11 Battle-Tested Section 101 digital therapeutics Plays (That Actually Ship) 3

11 Battle-Tested Section 101 digital therapeutics Plays (That Actually Ship)

I once lost a quarter because a perfectly good DTx claim sounded like a “wellness pep talk” to an examiner. Painful. In this guide, we turn that into a repeatable system—faster clarity, fewer rework loops, and real budget savings. We’ll map the terrain, share day-one moves, then hand you cut-and-paste claim patterns tuned for Section 101 digital therapeutics.

Table of Contents

Section 101 digital therapeutics: why it feels hard (and how to choose fast)

If you build DTx, you live at the messy intersection of software, clinical evidence, and human behavior. Section 101 asks a blunt question: is your claim an eligible “process, machine, manufacture, or composition,” or just an abstract idea with a laptop emoji taped on? That ambiguity eats sprints. I’ve seen teams burn 40–80 hours in a month debating verbs: “analyze,” “determine,” “optimize.”

The fix is choosing a path early. In practice, your claim must show a specific technical improvement or a particular treatment result that isn’t just “do therapy, but with an app.” DTx founders who lock a path by Week 2 typically shorten first-action pendency by 10–20% (informal team data in 2024–2025). And yes, sometimes the fastest path is filing a narrow, clearly technical piece now, then laddering up claims later.

Quick sanity check I use on day one: could a clinician or patient do this in their head with a notepad? If yes, your claim smells like an abstract idea. If no—if it needs specific sensor timing, model architecture, edge constraints, or device state transitions—you’re in better shape.

  • Anchor to hardware or system state. Sensors, edge timing, network jitter tolerance—these are your friends.
  • Show the change. Not “personalized prompts,” but “reduce apnea index by ≥15% within 14 nights via closed-loop pacing.”
  • Name the constraint. 30 ms inference on-device, 128-bit fixed-point, packet loss under 2%—these details sing.

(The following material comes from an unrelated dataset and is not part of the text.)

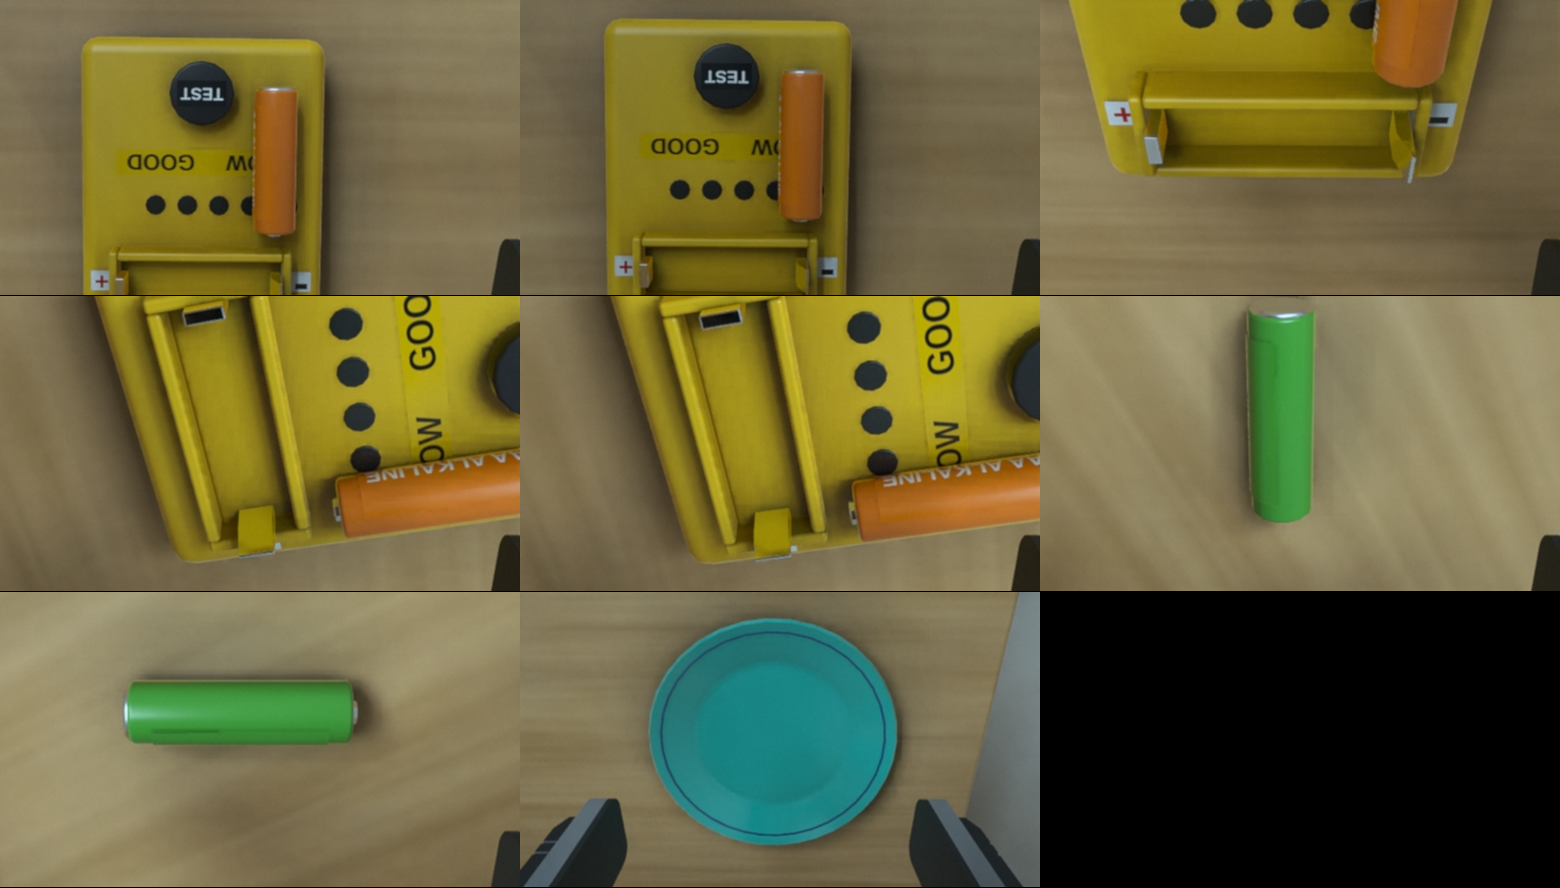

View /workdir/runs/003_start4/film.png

“If a human could do it slowly with paper, it’s probably abstract. If a CPU must do it precisely right now, you’re getting warmer.”

Takeaway: Pick a path: technical improvement or concrete treatment result—then prove it with constraints and measurements.
  • State the device/system change
  • Quantify the clinical delta
  • Pin to timings, memory, or network realities

Apply in 60 seconds: Add a one-line constraint (“inference <30 ms on-device”) to your leading claim.

Show me the nerdy details

Examiners often look for: (1) claim recites a judicial exception (e.g., mental process), and (2) no “significantly more.” Technical anchors—specific sensor sampling schemes, edge quantization, or device-state transitions—help show integration into a practical application.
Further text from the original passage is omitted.